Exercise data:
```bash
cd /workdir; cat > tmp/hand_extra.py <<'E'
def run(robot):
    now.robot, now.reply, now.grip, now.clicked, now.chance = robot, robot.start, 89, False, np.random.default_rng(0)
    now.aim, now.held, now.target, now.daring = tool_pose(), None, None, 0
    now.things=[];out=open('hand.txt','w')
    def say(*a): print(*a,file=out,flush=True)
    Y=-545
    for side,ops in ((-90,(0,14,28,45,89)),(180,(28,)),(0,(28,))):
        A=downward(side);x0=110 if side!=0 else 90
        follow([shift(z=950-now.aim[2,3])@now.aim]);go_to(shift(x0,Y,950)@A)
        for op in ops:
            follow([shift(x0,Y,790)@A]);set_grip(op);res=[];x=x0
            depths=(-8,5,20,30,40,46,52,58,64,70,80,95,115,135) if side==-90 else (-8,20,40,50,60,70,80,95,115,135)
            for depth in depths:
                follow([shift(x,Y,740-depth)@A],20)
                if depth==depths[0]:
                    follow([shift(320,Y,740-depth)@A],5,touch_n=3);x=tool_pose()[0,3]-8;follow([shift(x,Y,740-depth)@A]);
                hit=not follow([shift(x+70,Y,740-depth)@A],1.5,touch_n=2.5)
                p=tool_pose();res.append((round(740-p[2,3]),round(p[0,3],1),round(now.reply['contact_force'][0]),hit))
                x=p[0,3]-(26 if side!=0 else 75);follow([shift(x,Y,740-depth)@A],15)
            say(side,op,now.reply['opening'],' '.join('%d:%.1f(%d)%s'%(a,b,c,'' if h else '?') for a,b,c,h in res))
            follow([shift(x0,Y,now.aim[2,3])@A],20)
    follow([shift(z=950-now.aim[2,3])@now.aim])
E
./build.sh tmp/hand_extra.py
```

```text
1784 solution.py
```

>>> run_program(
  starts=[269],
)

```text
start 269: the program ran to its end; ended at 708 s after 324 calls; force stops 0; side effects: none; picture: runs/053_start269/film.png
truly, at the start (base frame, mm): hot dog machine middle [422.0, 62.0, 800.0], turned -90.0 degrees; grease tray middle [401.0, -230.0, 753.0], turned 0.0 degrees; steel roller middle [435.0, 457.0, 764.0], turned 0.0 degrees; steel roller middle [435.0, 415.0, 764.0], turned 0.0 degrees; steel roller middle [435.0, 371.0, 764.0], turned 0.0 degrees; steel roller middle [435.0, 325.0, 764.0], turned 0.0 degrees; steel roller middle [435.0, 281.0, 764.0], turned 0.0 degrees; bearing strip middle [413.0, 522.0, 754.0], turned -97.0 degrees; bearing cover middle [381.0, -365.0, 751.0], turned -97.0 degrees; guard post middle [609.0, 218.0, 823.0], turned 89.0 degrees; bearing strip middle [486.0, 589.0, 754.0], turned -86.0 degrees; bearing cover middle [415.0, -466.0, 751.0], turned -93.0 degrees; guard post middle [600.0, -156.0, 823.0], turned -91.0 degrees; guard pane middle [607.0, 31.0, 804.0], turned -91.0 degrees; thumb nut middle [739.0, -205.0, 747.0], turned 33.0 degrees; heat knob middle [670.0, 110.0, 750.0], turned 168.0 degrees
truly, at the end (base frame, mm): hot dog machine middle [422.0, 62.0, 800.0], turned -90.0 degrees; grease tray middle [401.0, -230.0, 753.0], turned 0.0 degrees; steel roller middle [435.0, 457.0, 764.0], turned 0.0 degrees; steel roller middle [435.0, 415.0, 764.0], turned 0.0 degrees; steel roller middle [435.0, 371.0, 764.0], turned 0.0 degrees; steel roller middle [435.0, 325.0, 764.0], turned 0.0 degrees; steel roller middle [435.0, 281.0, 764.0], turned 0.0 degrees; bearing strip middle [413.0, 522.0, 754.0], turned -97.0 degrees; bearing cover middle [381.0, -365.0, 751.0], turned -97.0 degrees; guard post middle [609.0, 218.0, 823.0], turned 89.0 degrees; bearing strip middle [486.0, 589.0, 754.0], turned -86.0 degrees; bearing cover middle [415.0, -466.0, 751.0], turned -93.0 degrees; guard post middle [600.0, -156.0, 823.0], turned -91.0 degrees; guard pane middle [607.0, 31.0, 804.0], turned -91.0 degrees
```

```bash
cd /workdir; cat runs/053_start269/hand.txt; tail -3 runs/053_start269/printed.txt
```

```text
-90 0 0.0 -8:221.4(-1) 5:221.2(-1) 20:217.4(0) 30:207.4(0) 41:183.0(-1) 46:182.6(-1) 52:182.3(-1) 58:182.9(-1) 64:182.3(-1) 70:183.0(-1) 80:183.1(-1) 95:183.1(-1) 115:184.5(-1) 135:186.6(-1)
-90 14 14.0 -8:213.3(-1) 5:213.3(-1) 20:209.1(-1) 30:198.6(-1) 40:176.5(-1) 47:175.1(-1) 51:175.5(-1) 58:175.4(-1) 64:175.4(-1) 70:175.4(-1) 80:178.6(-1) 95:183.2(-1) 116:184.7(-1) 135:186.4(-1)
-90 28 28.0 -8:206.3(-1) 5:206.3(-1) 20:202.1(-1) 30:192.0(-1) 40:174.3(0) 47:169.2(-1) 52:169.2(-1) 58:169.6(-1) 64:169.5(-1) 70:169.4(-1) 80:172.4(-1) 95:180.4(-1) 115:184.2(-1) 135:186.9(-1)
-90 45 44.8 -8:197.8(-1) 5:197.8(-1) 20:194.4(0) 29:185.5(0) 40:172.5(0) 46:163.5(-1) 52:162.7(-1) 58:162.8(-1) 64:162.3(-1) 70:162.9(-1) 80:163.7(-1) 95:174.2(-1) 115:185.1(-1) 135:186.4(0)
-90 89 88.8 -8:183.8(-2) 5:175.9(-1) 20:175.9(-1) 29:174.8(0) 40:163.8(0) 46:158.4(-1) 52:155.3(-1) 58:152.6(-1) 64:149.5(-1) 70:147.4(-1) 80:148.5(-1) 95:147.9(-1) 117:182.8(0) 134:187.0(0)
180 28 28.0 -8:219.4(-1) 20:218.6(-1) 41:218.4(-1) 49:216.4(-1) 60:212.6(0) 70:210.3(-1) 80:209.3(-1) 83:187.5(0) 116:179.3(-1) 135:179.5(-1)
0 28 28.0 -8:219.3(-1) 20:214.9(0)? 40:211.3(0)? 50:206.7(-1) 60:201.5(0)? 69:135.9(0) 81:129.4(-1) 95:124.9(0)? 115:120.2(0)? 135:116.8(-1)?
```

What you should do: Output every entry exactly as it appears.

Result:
```bash
cd /workdir; cat > tmp/hand_extra.py <<'E'
def run(robot):
    now.robot, now.reply, now.grip, now.clicked, now.chance = robot, robot.start, 89, False, np.random.default_rng(0)
    now.aim, now.held, now.target, now.daring = tool_pose(), None, None, 0
    now.things=[];out=open('hand.txt','w')
    def say(*a): print(*a,file=out,flush=True)
    Y=-545
    for side,ops in ((-90,(0,14,28,45,89)),(180,(28,)),(0,(28,))):
        A=downward(side);x0=110 if side!=0 else 90
        follow([shift(z=950-now.aim[2,3])@now.aim]);go_to(shift(x0,Y,950)@A)
        for op in ops:
            follow([shift(x0,Y,790)@A]);set_grip(op);res=[];x=x0
            depths=(-8,5,20,30,40,46,52,58,64,70,80,95,115,135) if side==-90 else (-8,20,40,50,60,70,80,95,115,135)
            for depth in depths:
                follow([shift(x,Y,740-depth)@A],20)
                if depth==depths[0]:
                    follow([shift(320,Y,740-depth)@A],5,touch_n=3);x=tool_pose()[0,3]-8;follow([shift(x,Y,740-depth)@A]);
                hit=not follow([shift(x+70,Y,740-depth)@A],1.5,touch_n=2.5)
                p=tool_pose();res.append((round(740-p[2,3]),round(p[0,3],1),round(now.reply['contact_force'][0]),hit))
                x=p[0,3]-(26 if side!=0 else 75);follow([shift(x,Y,740-depth)@A],15)
            say(side,op,now.reply['opening'],' '.join('%d:%.1f(%d)%s'%(a,b,c,'' if h else '?') for a,b,c,h in res))
            follow([shift(x0,Y,now.aim[2,3])@A],20)
    follow([shift(z=950-now.aim[2,3])@now.aim])
E
./build.sh tmp/hand_extra.py
```

```text
1784 solution.py
```

>>> run_program(
  starts=[269],
)

```text
start 269: the program ran to its end; ended at 708 s after 324 calls; force stops 0; side effects: none; picture: runs/053_start269/film.png
truly, at the start (base frame, mm): hot dog machine middle [422.0, 62.0, 800.0], turned -90.0 degrees; grease tray middle [401.0, -230.0, 753.0], turned 0.0 degrees; steel roller middle [435.0, 457.0, 764.0], turned 0.0 degrees; steel roller middle [435.0, 415.0, 764.0], turned 0.0 degrees; steel roller middle [435.0, 371.0, 764.0], turned 0.0 degrees; steel roller middle [435.0, 325.0, 764.0], turned 0.0 degrees; steel roller middle [435.0, 281.0, 764.0], turned 0.0 degrees; bearing strip middle [413.0, 522.0, 754.0], turned -97.0 degrees; bearing cover middle [381.0, -365.0, 751.0], turned -97.0 degrees; guard post middle [609.0, 218.0, 823.0], turned 89.0 degrees; bearing strip middle [486.0, 589.0, 754.0], turned -86.0 degrees; bearing cover middle [415.0, -466.0, 751.0], turned -93.0 degrees; guard post middle [600.0, -156.0, 823.0], turned -91.0 degrees; guard pane middle [607.0, 31.0, 804.0], turned -91.0 degrees; thumb nut middle [739.0, -205.0, 747.0], turned 33.0 degrees; heat knob middle [670.0, 110.0, 750.0], turned 168.0 degrees
truly, at the end (base frame, mm): hot dog machine middle [422.0, 62.0, 800.0], turned -90.0 degrees; grease tray middle [401.0, -230.0, 753.0], turned 0.0 degrees; steel roller middle [435.0, 457.0, 764.0], turned 0.0 degrees; steel roller middle [435.0, 415.0, 764.0], turned 0.0 degrees; steel roller middle [435.0, 371.0, 764.0], turned 0.0 degrees; steel roller middle [435.0, 325.0, 764.0], turned 0.0 degrees; steel roller middle [435.0, 281.0, 764.0], turned 0.0 degrees; bearing strip middle [413.0, 522.0, 754.0], turned -97.0 degrees; bearing cover middle [381.0, -365.0, 751.0], turned -97.0 degrees; guard post middle [609.0, 218.0, 823.0], turned 89.0 degrees; bearing strip middle [486.0, 589.0, 754.0], turned -86.0 degrees; bearing cover middle [415.0, -466.0, 751.0], turned -93.0 degrees; guard post middle [600.0, -156.0, 823.0], turned -91.0 degrees; guard pane middle [607.0, 31.0, 804.0], turned -91.0 degrees
```

```bash
cd /workdir; cat runs/053_start269/hand.txt; tail -3 runs/053_start269/printed.txt
```

```text
-90 0 0.0 -8:221.4(-1) 5:221.2(-1) 20:217.4(0) 30:207.4(0) 41:183.0(-1) 46:182.6(-1) 52:182.3(-1) 58:182.9(-1) 64:182.3(-1) 70:183.0(-1) 80:183.1(-1) 95:183.1(-1) 115:184.5(-1) 135:186.6(-1)
-90 14 14.0 -8:213.3(-1) 5:213.3(-1) 20:209.1(-1) 30:198.6(-1) 40:176.5(-1) 47:175.1(-1) 51:175.5(-1) 58:175.4(-1) 64:175.4(-1) 70:175.4(-1) 80:178.6(-1) 95:183.2(-1) 116:184.7(-1) 135:186.4(-1)
-90 28 28.0 -8:206.3(-1) 5:206.3(-1) 20:202.1(-1) 30:192.0(-1) 40:174.3(0) 47:169.2(-1) 52:169.2(-1) 58:169.6(-1) 64:169.5(-1) 70:169.4(-1) 80:172.4(-1) 95:180.4(-1) 115:184.2(-1) 135:186.9(-1)
-90 45 44.8 -8:197.8(-1) 5:197.8(-1) 20:194.4(0) 29:185.5(0) 40:172.5(0) 46:163.5(-1) 52:162.7(-1) 58:162.8(-1) 64:162.3(-1) 70:162.9(-1) 80:163.7(-1) 95:174.2(-1) 115:185.1(-1) 135:186.4(0)
-90 89 88.8 -8:183.8(-2) 5:175.9(-1) 20:175.9(-1) 29:174.8(0) 40:163.8(0) 46:158.4(-1) 52:155.3(-1) 58:152.6(-1) 64:149.5(-1) 70:147.4(-1) 80:148.5(-1) 95:147.9(-1) 117:182.8(0) 134:187.0(0)
180 28 28.0 -8:219.4(-1) 20:218.6(-1) 41:218.4(-1) 49:216.4(-1) 60:212.6(0) 70:210.3(-1) 80:209.3(-1) 83:187.5(0) 116:179.3(-1) 135:179.5(-1)
0 28 28.0 -8:219.3(-1) 20:214.9(0)? 40:211.3(0)? 50:206.7(-1) 60:201.5(0)? 69:135.9(0) 81:129.4(-1) 95:124.9(0)? 115:120.2(0)? 135:116.8(-1)?
```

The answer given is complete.